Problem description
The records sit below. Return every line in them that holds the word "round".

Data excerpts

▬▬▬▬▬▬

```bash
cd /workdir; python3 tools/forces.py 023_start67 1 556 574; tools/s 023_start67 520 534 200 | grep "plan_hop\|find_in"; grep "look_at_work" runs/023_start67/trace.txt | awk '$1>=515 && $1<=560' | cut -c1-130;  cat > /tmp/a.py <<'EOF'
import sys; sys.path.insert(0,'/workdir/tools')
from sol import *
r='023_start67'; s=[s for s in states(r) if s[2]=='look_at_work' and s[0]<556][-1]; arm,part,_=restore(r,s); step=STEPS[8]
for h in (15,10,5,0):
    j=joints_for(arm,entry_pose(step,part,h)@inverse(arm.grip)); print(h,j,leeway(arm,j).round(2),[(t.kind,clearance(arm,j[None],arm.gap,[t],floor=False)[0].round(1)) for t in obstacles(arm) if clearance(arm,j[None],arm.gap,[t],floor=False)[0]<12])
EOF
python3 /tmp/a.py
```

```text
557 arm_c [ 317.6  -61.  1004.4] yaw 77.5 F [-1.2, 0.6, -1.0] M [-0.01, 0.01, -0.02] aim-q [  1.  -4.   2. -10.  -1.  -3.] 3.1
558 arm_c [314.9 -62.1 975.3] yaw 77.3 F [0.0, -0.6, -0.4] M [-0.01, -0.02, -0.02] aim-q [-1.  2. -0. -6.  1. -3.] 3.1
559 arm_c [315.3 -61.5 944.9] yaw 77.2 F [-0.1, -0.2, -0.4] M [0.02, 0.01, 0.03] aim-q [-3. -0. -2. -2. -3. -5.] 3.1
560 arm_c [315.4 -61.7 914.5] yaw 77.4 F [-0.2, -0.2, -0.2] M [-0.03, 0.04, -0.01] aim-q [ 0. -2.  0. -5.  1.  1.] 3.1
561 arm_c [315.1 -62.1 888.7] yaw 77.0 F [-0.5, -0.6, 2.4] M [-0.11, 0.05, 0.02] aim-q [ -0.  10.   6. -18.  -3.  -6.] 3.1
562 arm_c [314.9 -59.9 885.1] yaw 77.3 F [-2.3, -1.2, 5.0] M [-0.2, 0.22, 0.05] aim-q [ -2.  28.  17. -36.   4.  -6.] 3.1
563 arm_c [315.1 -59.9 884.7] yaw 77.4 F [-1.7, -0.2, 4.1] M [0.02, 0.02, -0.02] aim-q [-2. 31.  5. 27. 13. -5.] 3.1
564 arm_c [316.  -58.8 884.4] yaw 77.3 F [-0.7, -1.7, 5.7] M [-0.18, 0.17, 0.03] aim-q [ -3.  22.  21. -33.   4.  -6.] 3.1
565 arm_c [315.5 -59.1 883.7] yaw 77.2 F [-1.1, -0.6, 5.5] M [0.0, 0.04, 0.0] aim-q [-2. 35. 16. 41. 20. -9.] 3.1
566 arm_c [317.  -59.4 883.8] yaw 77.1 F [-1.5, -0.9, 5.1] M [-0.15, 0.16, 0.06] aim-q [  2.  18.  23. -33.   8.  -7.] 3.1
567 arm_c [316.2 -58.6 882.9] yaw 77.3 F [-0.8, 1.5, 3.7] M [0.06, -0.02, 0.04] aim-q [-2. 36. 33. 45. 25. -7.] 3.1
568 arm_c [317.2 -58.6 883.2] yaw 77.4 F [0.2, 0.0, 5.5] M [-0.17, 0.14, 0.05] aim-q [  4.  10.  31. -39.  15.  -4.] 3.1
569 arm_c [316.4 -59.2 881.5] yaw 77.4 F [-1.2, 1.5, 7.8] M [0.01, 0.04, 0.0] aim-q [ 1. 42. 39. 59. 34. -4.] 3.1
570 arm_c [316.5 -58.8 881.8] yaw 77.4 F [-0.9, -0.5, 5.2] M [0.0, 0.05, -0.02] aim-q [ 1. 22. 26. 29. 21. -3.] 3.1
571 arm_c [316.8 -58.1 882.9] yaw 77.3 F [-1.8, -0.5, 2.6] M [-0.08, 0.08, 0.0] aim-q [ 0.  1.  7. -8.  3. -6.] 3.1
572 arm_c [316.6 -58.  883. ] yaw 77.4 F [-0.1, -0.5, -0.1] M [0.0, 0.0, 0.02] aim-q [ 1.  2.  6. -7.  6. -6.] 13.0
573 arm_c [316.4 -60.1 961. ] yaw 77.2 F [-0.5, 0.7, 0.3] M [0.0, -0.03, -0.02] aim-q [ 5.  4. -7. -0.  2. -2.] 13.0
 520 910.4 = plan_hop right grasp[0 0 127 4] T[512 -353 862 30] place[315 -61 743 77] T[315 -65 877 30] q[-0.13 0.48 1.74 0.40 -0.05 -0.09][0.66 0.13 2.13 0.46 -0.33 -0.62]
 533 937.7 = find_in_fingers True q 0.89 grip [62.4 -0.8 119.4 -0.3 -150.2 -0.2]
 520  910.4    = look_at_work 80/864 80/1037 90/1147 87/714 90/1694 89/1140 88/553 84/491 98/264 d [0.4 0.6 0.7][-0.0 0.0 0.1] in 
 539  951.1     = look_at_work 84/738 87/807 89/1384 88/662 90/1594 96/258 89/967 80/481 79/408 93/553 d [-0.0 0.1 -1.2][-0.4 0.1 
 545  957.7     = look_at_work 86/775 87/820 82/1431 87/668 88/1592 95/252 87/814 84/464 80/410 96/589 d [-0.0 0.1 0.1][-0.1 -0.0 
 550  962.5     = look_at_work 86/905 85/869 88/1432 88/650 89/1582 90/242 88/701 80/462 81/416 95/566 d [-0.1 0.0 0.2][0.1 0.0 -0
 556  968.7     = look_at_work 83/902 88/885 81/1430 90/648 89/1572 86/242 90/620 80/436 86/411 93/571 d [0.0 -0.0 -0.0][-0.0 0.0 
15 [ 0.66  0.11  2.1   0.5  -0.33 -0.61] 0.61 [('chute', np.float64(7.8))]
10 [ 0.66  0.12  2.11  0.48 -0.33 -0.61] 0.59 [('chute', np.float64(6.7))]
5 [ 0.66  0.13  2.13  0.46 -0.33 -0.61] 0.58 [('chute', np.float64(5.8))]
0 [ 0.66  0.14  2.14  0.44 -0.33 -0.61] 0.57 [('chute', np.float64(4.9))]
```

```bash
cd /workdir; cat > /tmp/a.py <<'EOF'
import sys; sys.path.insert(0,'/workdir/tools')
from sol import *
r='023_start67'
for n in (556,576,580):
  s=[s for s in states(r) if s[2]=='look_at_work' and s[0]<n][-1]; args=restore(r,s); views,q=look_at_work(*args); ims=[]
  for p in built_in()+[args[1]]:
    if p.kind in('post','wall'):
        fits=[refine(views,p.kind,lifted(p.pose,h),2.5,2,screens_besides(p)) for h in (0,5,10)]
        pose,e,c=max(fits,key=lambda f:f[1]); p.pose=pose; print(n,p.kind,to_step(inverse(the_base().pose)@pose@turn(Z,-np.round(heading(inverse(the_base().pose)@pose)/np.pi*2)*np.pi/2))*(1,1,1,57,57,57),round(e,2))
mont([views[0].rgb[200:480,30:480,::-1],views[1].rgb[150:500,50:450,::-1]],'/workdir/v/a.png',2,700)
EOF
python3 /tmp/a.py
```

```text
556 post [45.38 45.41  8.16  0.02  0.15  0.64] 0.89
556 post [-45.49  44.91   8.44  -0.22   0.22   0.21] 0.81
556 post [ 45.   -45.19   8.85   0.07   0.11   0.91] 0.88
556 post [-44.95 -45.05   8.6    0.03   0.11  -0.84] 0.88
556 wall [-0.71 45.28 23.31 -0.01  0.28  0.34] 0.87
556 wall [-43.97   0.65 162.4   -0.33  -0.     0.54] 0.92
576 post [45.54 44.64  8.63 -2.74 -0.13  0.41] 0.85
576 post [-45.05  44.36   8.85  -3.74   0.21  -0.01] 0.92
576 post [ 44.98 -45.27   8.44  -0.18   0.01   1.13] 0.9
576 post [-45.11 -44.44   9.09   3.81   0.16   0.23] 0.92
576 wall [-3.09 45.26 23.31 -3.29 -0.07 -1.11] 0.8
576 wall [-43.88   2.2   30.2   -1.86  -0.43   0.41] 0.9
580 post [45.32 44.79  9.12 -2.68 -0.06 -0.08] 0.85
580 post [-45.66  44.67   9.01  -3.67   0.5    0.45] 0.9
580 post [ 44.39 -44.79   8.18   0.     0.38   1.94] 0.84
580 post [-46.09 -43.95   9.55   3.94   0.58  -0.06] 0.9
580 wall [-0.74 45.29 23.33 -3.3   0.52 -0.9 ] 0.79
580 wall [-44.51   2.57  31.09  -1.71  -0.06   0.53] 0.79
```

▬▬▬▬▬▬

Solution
    j=joints_for(arm,entry_pose(step,part,h)@inverse(arm.grip)); print(h,j,leeway(arm,j).round(2),[(t.kind,clearance(arm,j[None],arm.gap,[t],floor=False)[0].round(1)) for t in obstacles(arm) if clearance(arm,j[None],arm.gap,[t],floor=False)[0]<12])
        pose,e,c=max(fits,key=lambda f:f[1]); p.pose=pose; print(n,p.kind,to_step(inverse(the_base().pose)@pose@turn(Z,-np.round(heading(inverse(the_base().pose)@pose)/np.pi*2)*np.pi/2))*(1,1,1,57,57,57),round(e,2))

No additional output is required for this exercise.